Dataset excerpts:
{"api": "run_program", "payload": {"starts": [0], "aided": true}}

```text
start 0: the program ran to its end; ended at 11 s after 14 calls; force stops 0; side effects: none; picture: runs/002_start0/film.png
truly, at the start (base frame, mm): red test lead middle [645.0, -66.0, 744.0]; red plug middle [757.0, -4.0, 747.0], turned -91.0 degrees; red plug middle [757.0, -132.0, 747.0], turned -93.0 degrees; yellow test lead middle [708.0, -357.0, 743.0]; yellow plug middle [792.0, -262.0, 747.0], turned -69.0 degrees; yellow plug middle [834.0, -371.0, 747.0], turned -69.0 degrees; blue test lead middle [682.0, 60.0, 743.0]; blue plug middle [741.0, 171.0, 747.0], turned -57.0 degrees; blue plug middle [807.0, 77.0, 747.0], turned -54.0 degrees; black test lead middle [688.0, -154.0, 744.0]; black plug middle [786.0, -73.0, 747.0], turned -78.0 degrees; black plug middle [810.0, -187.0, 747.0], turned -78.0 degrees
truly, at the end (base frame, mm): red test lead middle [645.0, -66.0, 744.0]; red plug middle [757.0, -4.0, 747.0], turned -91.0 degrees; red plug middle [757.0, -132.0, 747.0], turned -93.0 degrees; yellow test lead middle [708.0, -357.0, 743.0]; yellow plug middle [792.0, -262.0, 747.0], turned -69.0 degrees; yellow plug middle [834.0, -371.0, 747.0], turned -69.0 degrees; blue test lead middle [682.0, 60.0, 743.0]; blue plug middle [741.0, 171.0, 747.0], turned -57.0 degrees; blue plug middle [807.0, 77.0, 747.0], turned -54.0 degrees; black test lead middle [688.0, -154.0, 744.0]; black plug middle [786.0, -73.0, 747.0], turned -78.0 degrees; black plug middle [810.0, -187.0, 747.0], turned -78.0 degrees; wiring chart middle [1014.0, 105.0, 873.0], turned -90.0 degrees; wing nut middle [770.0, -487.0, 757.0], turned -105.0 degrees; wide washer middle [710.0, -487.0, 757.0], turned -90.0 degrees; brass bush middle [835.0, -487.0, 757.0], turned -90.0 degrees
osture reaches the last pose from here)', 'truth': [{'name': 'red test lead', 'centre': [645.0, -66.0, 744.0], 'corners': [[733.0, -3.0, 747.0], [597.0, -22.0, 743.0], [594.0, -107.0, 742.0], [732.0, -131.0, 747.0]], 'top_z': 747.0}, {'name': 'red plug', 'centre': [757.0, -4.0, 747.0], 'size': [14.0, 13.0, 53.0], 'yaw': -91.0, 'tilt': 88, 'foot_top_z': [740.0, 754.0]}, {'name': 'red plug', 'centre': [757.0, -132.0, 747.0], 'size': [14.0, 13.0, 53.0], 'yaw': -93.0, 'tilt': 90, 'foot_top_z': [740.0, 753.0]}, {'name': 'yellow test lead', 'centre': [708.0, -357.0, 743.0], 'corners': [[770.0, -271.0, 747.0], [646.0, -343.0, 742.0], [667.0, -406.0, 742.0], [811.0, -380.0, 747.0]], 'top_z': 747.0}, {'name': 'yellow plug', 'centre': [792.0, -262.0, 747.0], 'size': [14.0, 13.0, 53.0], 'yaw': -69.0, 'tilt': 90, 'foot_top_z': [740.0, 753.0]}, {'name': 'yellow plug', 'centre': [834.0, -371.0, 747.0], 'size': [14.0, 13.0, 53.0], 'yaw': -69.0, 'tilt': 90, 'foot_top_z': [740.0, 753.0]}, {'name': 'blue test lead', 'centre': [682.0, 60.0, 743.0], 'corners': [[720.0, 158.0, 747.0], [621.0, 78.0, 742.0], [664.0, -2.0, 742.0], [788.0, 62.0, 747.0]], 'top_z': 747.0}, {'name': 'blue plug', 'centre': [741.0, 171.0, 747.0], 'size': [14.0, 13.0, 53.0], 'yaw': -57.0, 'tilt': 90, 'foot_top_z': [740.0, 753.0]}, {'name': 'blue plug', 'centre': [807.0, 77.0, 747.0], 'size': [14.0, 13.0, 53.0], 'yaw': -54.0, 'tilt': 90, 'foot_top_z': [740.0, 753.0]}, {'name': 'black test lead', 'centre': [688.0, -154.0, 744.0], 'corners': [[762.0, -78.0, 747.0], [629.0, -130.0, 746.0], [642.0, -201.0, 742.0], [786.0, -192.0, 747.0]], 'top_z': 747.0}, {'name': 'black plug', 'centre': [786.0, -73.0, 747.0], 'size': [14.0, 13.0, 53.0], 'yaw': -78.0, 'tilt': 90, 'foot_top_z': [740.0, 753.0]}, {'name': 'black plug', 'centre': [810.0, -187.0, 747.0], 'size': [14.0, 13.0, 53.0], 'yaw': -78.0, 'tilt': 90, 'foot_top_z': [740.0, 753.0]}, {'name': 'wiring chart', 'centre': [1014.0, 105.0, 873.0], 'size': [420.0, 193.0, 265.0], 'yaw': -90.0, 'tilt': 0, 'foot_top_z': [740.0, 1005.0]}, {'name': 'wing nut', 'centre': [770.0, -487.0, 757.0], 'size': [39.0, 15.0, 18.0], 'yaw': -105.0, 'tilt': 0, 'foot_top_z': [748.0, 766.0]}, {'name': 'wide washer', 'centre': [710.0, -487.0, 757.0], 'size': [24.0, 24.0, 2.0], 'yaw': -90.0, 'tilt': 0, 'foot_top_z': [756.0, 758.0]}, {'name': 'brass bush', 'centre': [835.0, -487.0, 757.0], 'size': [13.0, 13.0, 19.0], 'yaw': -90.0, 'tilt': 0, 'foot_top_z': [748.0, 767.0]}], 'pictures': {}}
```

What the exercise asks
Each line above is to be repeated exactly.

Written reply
{"api": "run_program", "payload": {"starts": [0], "aided": true}}

```text
start 0: the program ran to its end; ended at 11 s after 14 calls; force stops 0; side effects: none; picture: runs/002_start0/film.png
truly, at the start (base frame, mm): red test lead middle [645.0, -66.0, 744.0]; red plug middle [757.0, -4.0, 747.0], turned -91.0 degrees; red plug middle [757.0, -132.0, 747.0], turned -93.0 degrees; yellow test lead middle [708.0, -357.0, 743.0]; yellow plug middle [792.0, -262.0, 747.0], turned -69.0 degrees; yellow plug middle [834.0, -371.0, 747.0], turned -69.0 degrees; blue test lead middle [682.0, 60.0, 743.0]; blue plug middle [741.0, 171.0, 747.0], turned -57.0 degrees; blue plug middle [807.0, 77.0, 747.0], turned -54.0 degrees; black test lead middle [688.0, -154.0, 744.0]; black plug middle [786.0, -73.0, 747.0], turned -78.0 degrees; black plug middle [810.0, -187.0, 747.0], turned -78.0 degrees
truly, at the end (base frame, mm): red test lead middle [645.0, -66.0, 744.0]; red plug middle [757.0, -4.0, 747.0], turned -91.0 degrees; red plug middle [757.0, -132.0, 747.0], turned -93.0 degrees; yellow test lead middle [708.0, -357.0, 743.0]; yellow plug middle [792.0, -262.0, 747.0], turned -69.0 degrees; yellow plug middle [834.0, -371.0, 747.0], turned -69.0 degrees; blue test lead middle [682.0, 60.0, 743.0]; blue plug middle [741.0, 171.0, 747.0], turned -57.0 degrees; blue plug middle [807.0, 77.0, 747.0], turned -54.0 degrees; black test lead middle [688.0, -154.0, 744.0]; black plug middle [786.0, -73.0, 747.0], turned -78.0 degrees; black plug middle [810.0, -187.0, 747.0], turned -78.0 degrees; wiring chart middle [1014.0, 105.0, 873.0], turned -90.0 degrees; wing nut middle [770.0, -487.0, 757.0], turned -105.0 degrees; wide washer middle [710.0, -487.0, 757.0], turned -90.0 degrees; brass bush middle [835.0, -487.0, 757.0], turned -90.0 degrees
osture reaches the last pose from here)', 'truth': [{'name': 'red test lead', 'centre': [645.0, -66.0, 744.0], 'corners': [[733.0, -3.0, 747.0], [597.0, -22.0, 743.0], [594.0, -107.0, 742.0], [732.0, -131.0, 747.0]], 'top_z': 747.0}, {'name': 'red plug', 'centre': [757.0, -4.0, 747.0], 'size': [14.0, 13.0, 53.0], 'yaw': -91.0, 'tilt': 88, 'foot_top_z': [740.0, 754.0]}, {'name': 'red plug', 'centre': [757.0, -132.0, 747.0], 'size': [14.0, 13.0, 53.0], 'yaw': -93.0, 'tilt': 90, 'foot_top_z': [740.0, 753.0]}, {'name': 'yellow test lead', 'centre': [708.0, -357.0, 743.0], 'corners': [[770.0, -271.0, 747.0], [646.0, -343.0, 742.0], [667.0, -406.0, 742.0], [811.0, -380.0, 747.0]], 'top_z': 747.0}, {'name': 'yellow plug', 'centre': [792.0, -262.0, 747.0], 'size': [14.0, 13.0, 53.0], 'yaw': -69.0, 'tilt': 90, 'foot_top_z': [740.0, 753.0]}, {'name': 'yellow plug', 'centre': [834.0, -371.0, 747.0], 'size': [14.0, 13.0, 53.0], 'yaw': -69.0, 'tilt': 90, 'foot_top_z': [740.0, 753.0]}, {'name': 'blue test lead', 'centre': [682.0, 60.0, 743.0], 'corners': [[720.0, 158.0, 747.0], [621.0, 78.0, 742.0], [664.0, -2.0, 742.0], [788.0, 62.0, 747.0]], 'top_z': 747.0}, {'name': 'blue plug', 'centre': [741.0, 171.0, 747.0], 'size': [14.0, 13.0, 53.0], 'yaw': -57.0, 'tilt': 90, 'foot_top_z': [740.0, 753.0]}, {'name': 'blue plug', 'centre': [807.0, 77.0, 747.0], 'size': [14.0, 13.0, 53.0], 'yaw': -54.0, 'tilt': 90, 'foot_top_z': [740.0, 753.0]}, {'name': 'black test lead', 'centre': [688.0, -154.0, 744.0], 'corners': [[762.0, -78.0, 747.0], [629.0, -130.0, 746.0], [642.0, -201.0, 742.0], [786.0, -192.0, 747.0]], 'top_z': 747.0}, {'name': 'black plug', 'centre': [786.0, -73.0, 747.0], 'size': [14.0, 13.0, 53.0], 'yaw': -78.0, 'tilt': 90, 'foot_top_z': [740.0, 753.0]}, {'name': 'black plug', 'centre': [810.0, -187.0, 747.0], 'size': [14.0, 13.0, 53.0], 'yaw': -78.0, 'tilt': 90, 'foot_top_z': [740.0, 753.0]}, {'name': 'wiring chart', 'centre': [1014.0, 105.0, 873.0], 'size': [420.0, 193.0, 265.0], 'yaw': -90.0, 'tilt': 0, 'foot_top_z': [740.0, 1005.0]}, {'name': 'wing nut', 'centre': [770.0, -487.0, 757.0], 'size': [39.0, 15.0, 18.0], 'yaw': -105.0, 'tilt': 0, 'foot_top_z': [748.0, 766.0]}, {'name': 'wide washer', 'centre': [710.0, -487.0, 757.0], 'size': [24.0, 24.0, 2.0], 'yaw': -90.0, 'tilt': 0, 'foot_top_z': [756.0, 758.0]}, {'name': 'brass bush', 'centre': [835.0, -487.0, 757.0], 'size': [13.0, 13.0, 19.0], 'yaw': -90.0, 'tilt': 0, 'foot_top_z': [748.0, 767.0]}], 'pictures': {}}
```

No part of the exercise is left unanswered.